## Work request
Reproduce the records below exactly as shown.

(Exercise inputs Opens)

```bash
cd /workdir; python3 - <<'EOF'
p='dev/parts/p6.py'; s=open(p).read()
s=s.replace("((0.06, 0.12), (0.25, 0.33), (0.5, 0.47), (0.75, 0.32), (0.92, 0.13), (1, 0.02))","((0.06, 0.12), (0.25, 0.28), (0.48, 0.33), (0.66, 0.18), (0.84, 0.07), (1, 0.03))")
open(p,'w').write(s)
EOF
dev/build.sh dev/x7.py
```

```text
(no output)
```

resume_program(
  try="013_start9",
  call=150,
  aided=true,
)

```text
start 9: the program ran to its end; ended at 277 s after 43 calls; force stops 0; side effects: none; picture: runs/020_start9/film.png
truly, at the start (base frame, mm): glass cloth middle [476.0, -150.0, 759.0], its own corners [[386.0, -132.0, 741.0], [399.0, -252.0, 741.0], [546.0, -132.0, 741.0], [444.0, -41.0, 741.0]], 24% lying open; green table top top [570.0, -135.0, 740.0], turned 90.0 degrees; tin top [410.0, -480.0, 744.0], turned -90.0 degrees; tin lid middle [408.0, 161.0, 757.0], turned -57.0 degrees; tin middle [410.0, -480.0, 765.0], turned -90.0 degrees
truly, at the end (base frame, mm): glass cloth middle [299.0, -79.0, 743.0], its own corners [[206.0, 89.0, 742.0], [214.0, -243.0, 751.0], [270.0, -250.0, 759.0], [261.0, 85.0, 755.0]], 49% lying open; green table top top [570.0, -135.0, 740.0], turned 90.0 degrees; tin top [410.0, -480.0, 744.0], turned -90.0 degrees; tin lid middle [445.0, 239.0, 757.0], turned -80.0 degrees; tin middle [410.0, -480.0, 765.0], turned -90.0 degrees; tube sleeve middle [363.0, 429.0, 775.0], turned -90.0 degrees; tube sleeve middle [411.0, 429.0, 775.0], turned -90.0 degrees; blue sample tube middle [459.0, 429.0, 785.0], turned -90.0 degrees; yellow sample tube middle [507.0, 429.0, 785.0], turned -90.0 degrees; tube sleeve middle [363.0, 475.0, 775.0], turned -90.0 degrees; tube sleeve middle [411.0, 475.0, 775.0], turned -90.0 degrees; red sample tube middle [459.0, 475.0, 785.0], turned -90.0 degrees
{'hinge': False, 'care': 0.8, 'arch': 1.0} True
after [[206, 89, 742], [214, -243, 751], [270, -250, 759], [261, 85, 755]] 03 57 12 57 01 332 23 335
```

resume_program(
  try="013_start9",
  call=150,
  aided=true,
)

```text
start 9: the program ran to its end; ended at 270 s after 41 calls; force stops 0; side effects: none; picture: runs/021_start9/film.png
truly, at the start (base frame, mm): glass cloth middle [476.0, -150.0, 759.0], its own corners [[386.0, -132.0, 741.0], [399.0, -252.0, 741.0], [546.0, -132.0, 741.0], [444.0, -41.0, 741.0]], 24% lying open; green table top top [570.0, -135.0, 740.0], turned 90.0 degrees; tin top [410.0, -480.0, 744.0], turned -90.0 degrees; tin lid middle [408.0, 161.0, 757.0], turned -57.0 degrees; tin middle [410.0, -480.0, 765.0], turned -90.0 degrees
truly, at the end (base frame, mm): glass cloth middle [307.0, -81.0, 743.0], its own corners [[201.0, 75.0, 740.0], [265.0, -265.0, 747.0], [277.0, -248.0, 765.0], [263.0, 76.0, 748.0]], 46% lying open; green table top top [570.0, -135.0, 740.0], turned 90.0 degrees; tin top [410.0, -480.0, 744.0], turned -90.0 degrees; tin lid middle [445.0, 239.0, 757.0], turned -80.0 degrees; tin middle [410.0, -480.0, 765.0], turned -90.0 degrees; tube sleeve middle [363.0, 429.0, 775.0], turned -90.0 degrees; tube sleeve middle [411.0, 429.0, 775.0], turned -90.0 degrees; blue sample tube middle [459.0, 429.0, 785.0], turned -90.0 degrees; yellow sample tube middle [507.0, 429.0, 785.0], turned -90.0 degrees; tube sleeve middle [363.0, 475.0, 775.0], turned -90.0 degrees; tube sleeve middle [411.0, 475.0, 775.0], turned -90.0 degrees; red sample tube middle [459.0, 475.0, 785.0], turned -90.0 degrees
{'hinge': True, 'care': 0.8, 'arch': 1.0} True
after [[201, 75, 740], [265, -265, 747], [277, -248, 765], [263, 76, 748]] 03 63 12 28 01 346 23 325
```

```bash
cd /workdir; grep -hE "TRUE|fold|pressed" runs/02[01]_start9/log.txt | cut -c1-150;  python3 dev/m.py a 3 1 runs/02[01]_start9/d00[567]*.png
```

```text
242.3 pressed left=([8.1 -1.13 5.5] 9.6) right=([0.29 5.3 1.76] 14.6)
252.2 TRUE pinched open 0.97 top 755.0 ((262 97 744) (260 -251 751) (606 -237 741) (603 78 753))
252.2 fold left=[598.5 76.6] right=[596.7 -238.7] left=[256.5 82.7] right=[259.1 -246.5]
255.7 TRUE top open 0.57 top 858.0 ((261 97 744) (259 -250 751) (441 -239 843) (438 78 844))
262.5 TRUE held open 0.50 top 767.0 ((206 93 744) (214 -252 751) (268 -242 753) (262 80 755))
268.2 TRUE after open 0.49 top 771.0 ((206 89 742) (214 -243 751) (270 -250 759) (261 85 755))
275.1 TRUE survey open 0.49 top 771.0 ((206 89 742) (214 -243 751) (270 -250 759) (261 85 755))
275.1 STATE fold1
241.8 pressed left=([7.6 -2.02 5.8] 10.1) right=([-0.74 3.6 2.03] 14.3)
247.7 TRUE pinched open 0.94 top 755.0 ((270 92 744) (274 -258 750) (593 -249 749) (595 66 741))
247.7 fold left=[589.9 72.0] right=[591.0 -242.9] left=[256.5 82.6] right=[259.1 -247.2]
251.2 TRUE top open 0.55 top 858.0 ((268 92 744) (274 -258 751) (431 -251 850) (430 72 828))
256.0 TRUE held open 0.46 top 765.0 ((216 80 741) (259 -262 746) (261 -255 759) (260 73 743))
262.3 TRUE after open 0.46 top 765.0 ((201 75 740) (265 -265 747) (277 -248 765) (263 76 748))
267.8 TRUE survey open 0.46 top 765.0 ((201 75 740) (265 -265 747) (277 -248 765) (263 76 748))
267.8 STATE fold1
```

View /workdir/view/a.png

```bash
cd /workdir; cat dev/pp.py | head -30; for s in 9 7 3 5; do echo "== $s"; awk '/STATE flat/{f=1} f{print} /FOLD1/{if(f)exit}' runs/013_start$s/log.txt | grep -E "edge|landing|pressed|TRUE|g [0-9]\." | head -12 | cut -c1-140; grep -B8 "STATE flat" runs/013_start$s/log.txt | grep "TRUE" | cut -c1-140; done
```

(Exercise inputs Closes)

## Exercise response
```bash
cd /workdir; python3 - <<'EOF'
p='dev/parts/p6.py'; s=open(p).read()
s=s.replace("((0.06, 0.12), (0.25, 0.33), (0.5, 0.47), (0.75, 0.32), (0.92, 0.13), (1, 0.02))","((0.06, 0.12), (0.25, 0.28), (0.48, 0.33), (0.66, 0.18), (0.84, 0.07), (1, 0.03))")
open(p,'w').write(s)
EOF
dev/build.sh dev/x7.py
```

```text
(no output)
```

resume_program(
  try="013_start9",
  call=150,
  aided=true,
)

```text
start 9: the program ran to its end; ended at 277 s after 43 calls; force stops 0; side effects: none; picture: runs/020_start9/film.png
truly, at the start (base frame, mm): glass cloth middle [476.0, -150.0, 759.0], its own corners [[386.0, -132.0, 741.0], [399.0, -252.0, 741.0], [546.0, -132.0, 741.0], [444.0, -41.0, 741.0]], 24% lying open; green table top top [570.0, -135.0, 740.0], turned 90.0 degrees; tin top [410.0, -480.0, 744.0], turned -90.0 degrees; tin lid middle [408.0, 161.0, 757.0], turned -57.0 degrees; tin middle [410.0, -480.0, 765.0], turned -90.0 degrees
truly, at the end (base frame, mm): glass cloth middle [299.0, -79.0, 743.0], its own corners [[206.0, 89.0, 742.0], [214.0, -243.0, 751.0], [270.0, -250.0, 759.0], [261.0, 85.0, 755.0]], 49% lying open; green table top top [570.0, -135.0, 740.0], turned 90.0 degrees; tin top [410.0, -480.0, 744.0], turned -90.0 degrees; tin lid middle [445.0, 239.0, 757.0], turned -80.0 degrees; tin middle [410.0, -480.0, 765.0], turned -90.0 degrees; tube sleeve middle [363.0, 429.0, 775.0], turned -90.0 degrees; tube sleeve middle [411.0, 429.0, 775.0], turned -90.0 degrees; blue sample tube middle [459.0, 429.0, 785.0], turned -90.0 degrees; yellow sample tube middle [507.0, 429.0, 785.0], turned -90.0 degrees; tube sleeve middle [363.0, 475.0, 775.0], turned -90.0 degrees; tube sleeve middle [411.0, 475.0, 775.0], turned -90.0 degrees; red sample tube middle [459.0, 475.0, 785.0], turned -90.0 degrees
{'hinge': False, 'care': 0.8, 'arch': 1.0} True
after [[206, 89, 742], [214, -243, 751], [270, -250, 759], [261, 85, 755]] 03 57 12 57 01 332 23 335
```

resume_program(
  try="013_start9",
  call=150,
  aided=true,
)

```text
start 9: the program ran to its end; ended at 270 s after 41 calls; force stops 0; side effects: none; picture: runs/021_start9/film.png
truly, at the start (base frame, mm): glass cloth middle [476.0, -150.0, 759.0], its own corners [[386.0, -132.0, 741.0], [399.0, -252.0, 741.0], [546.0, -132.0, 741.0], [444.0, -41.0, 741.0]], 24% lying open; green table top top [570.0, -135.0, 740.0], turned 90.0 degrees; tin top [410.0, -480.0, 744.0], turned -90.0 degrees; tin lid middle [408.0, 161.0, 757.0], turned -57.0 degrees; tin middle [410.0, -480.0, 765.0], turned -90.0 degrees
truly, at the end (base frame, mm): glass cloth middle [307.0, -81.0, 743.0], its own corners [[201.0, 75.0, 740.0], [265.0, -265.0, 747.0], [277.0, -248.0, 765.0], [263.0, 76.0, 748.0]], 46% lying open; green table top top [570.0, -135.0, 740.0], turned 90.0 degrees; tin top [410.0, -480.0, 744.0], turned -90.0 degrees; tin lid middle [445.0, 239.0, 757.0], turned -80.0 degrees; tin middle [410.0, -480.0, 765.0], turned -90.0 degrees; tube sleeve middle [363.0, 429.0, 775.0], turned -90.0 degrees; tube sleeve middle [411.0, 429.0, 775.0], turned -90.0 degrees; blue sample tube middle [459.0, 429.0, 785.0], turned -90.0 degrees; yellow sample tube middle [507.0, 429.0, 785.0], turned -90.0 degrees; tube sleeve middle [363.0, 475.0, 775.0], turned -90.0 degrees; tube sleeve middle [411.0, 475.0, 775.0], turned -90.0 degrees; red sample tube middle [459.0, 475.0, 785.0], turned -90.0 degrees
{'hinge': True, 'care': 0.8, 'arch': 1.0} True
after [[201, 75, 740], [265, -265, 747], [277, -248, 765], [263, 76, 748]] 03 63 12 28 01 346 23 325
```

```bash
cd /workdir; grep -hE "TRUE|fold|pressed" runs/02[01]_start9/log.txt | cut -c1-150;  python3 dev/m.py a 3 1 runs/02[01]_start9/d00[567]*.png
```

```text
242.3 pressed left=([8.1 -1.13 5.5] 9.6) right=([0.29 5.3 1.76] 14.6)
252.2 TRUE pinched open 0.97 top 755.0 ((262 97 744) (260 -251 751) (606 -237 741) (603 78 753))
252.2 fold left=[598.5 76.6] right=[596.7 -238.7] left=[256.5 82.7] right=[259.1 -246.5]
255.7 TRUE top open 0.57 top 858.0 ((261 97 744) (259 -250 751) (441 -239 843) (438 78 844))
262.5 TRUE held open 0.50 top 767.0 ((206 93 744) (214 -252 751) (268 -242 753) (262 80 755))
268.2 TRUE after open 0.49 top 771.0 ((206 89 742) (214 -243 751) (270 -250 759) (261 85 755))
275.1 TRUE survey open 0.49 top 771.0 ((206 89 742) (214 -243 751) (270 -250 759) (261 85 755))
275.1 STATE fold1
241.8 pressed left=([7.6 -2.02 5.8] 10.1) right=([-0.74 3.6 2.03] 14.3)
247.7 TRUE pinched open 0.94 top 755.0 ((270 92 744) (274 -258 750) (593 -249 749) (595 66 741))
247.7 fold left=[589.9 72.0] right=[591.0 -242.9] left=[256.5 82.6] right=[259.1 -247.2]
251.2 TRUE top open 0.55 top 858.0 ((268 92 744) (274 -258 751) (431 -251 850) (430 72 828))
256.0 TRUE held open 0.46 top 765.0 ((216 80 741) (259 -262 746) (261 -255 759) (260 73 743))
262.3 TRUE after open 0.46 top 765.0 ((201 75 740) (265 -265 747) (277 -248 765) (263 76 748))
267.8 TRUE survey open 0.46 top 765.0 ((201 75 740) (265 -265 747) (277 -248 765) (263 76 748))
267.8 STATE fold1
```

View /workdir/view/a.png

```bash
cd /workdir; cat dev/pp.py | head -30; for s in 9 7 3 5; do echo "== $s"; awk '/STATE flat/{f=1} f{print} /FOLD1/{if(f)exit}' runs/013_start$s/log.txt | grep -E "edge|landing|pressed|TRUE|g [0-9]\." | head -12 | cut -c1-140; grep -B8 "STATE flat" runs/013_start$s/log.txt | grep "TRUE" | cut -c1-140; done
```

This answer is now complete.